Saturday, October 25, 2008

Fire, Fire

In my previous post I mentioned a memory of watching from my bedroom window as a house down the highway burned. I don't remember how old I was then, but I walked or rode my bike by that house countless times since it was where I would turn east if I were headed to my friend Jeff's house, and to my right if I were walking north to where my barber had his shop alongside his house. The barber himself was a big, heavy man, and he would eventually have a heart attack that forced me to find a new barber while he took some time off. For many years my haircut was easy: as short a crew cut as a person could get. I must have been an easy 15 minutes' work for him. There were two good things about those haircuts: the hot lather on the back of my neck that was removed by a straight razor, and the post-haircut scalp massage. He recovered from his little heart-thing and resumed cutting hair about the time I started letting my hair grow out a bit (I must have been in 7th grade), and the day I went back to him he must not have noticed that my looks had changed, for he pretty much scalped me. "You want to cry?" my mother asked when I got home and showed her what had happened. "Yeah," I said, but since I was in 7th grade I knew I couldn't cry. "I don't blame you," she said.

But, the fire.

I watched the house burn from a mile or so away, and I recall smoke and fire trucks. Oddly enough, I also remember seeing someone walking away from the house, though I'm not sure how accurate this memory is given the distance between us. Nevertheless, I've kept that memory for decades, and many years ago came up with a poem that was based in part on that memory. It's not an especially good poem, but I'm putting it up here nonetheless.

First Fire

I was eight years old when the first fingers
of white smoke reached up from the farmhouse
roof.
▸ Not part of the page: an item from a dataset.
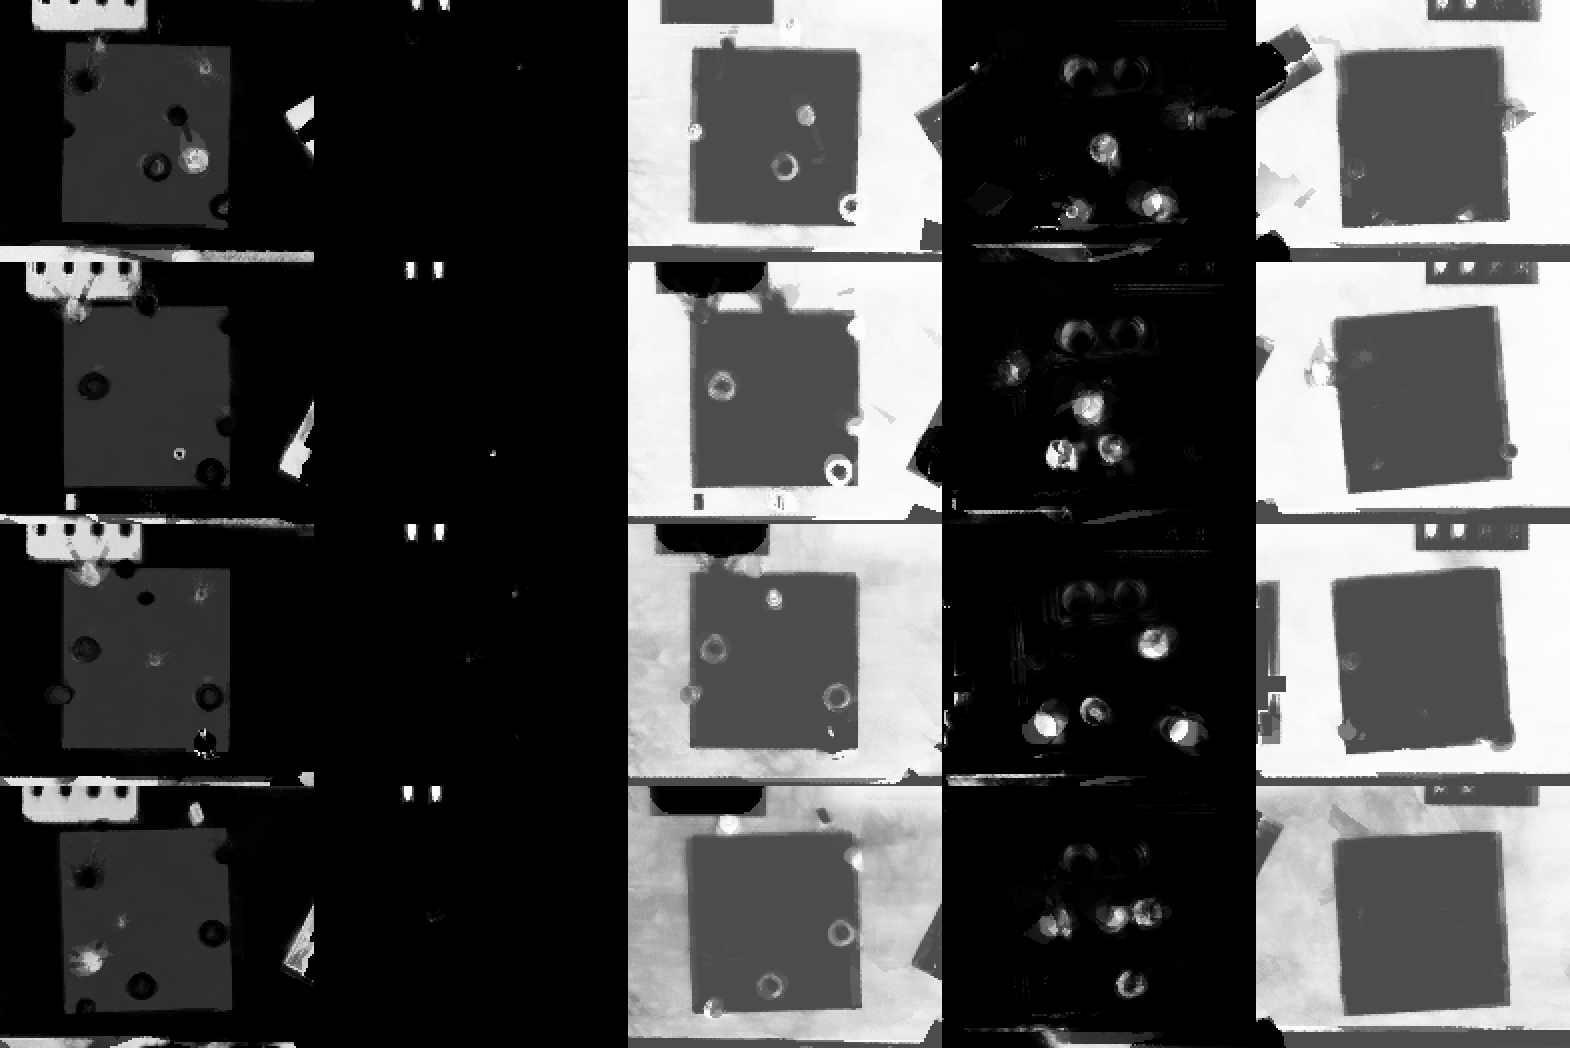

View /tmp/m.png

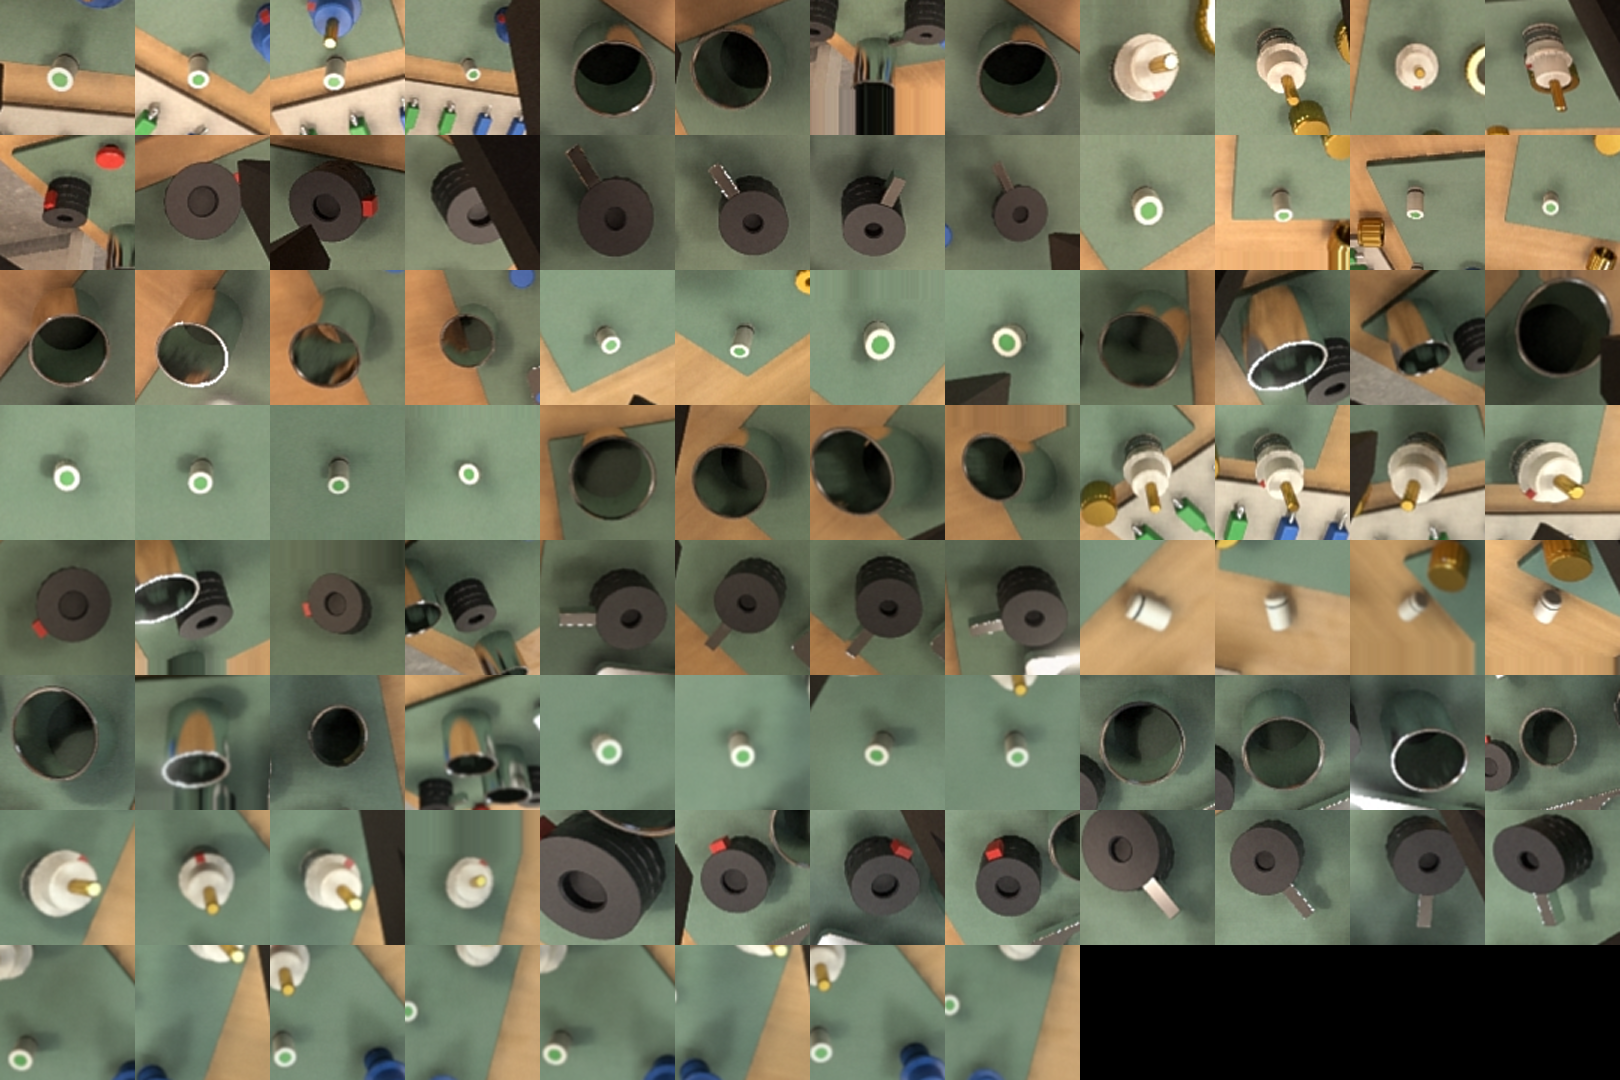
An old woman walked through the yard,
stopping at the highway before turning to see
a birth of yellow heat.
The house burned for two hours.
The woman never moved--just watched,
just let the commotion of people
sing around her.
I wondered why she had carried
nothing out, and I made a list
of my own treasures to save:
the Tonka truck;
Ernie Banks’ baseball card;
a model of the USS Missouri.
Thirty years later I know other reasons
for fire: success, anger, love.
The old woman must have known too,
must have seen the same things
and more
in the years it took her to walk
from that house to that highway.
So why look back?
I imagine her saying.
Everything burns.
What rises out of those ashes
will rise.

In this poem, there are only a couple elements of fact: I owned a never-completed model of the USS Missouri, and the fire itself. I was never a toy-truck person, so I never owned a Tonka truck; I would've killed for an Ernie Banks baseball card, but I never had one--though was was an fan of the Chicago Cubs, the team on which Banks played.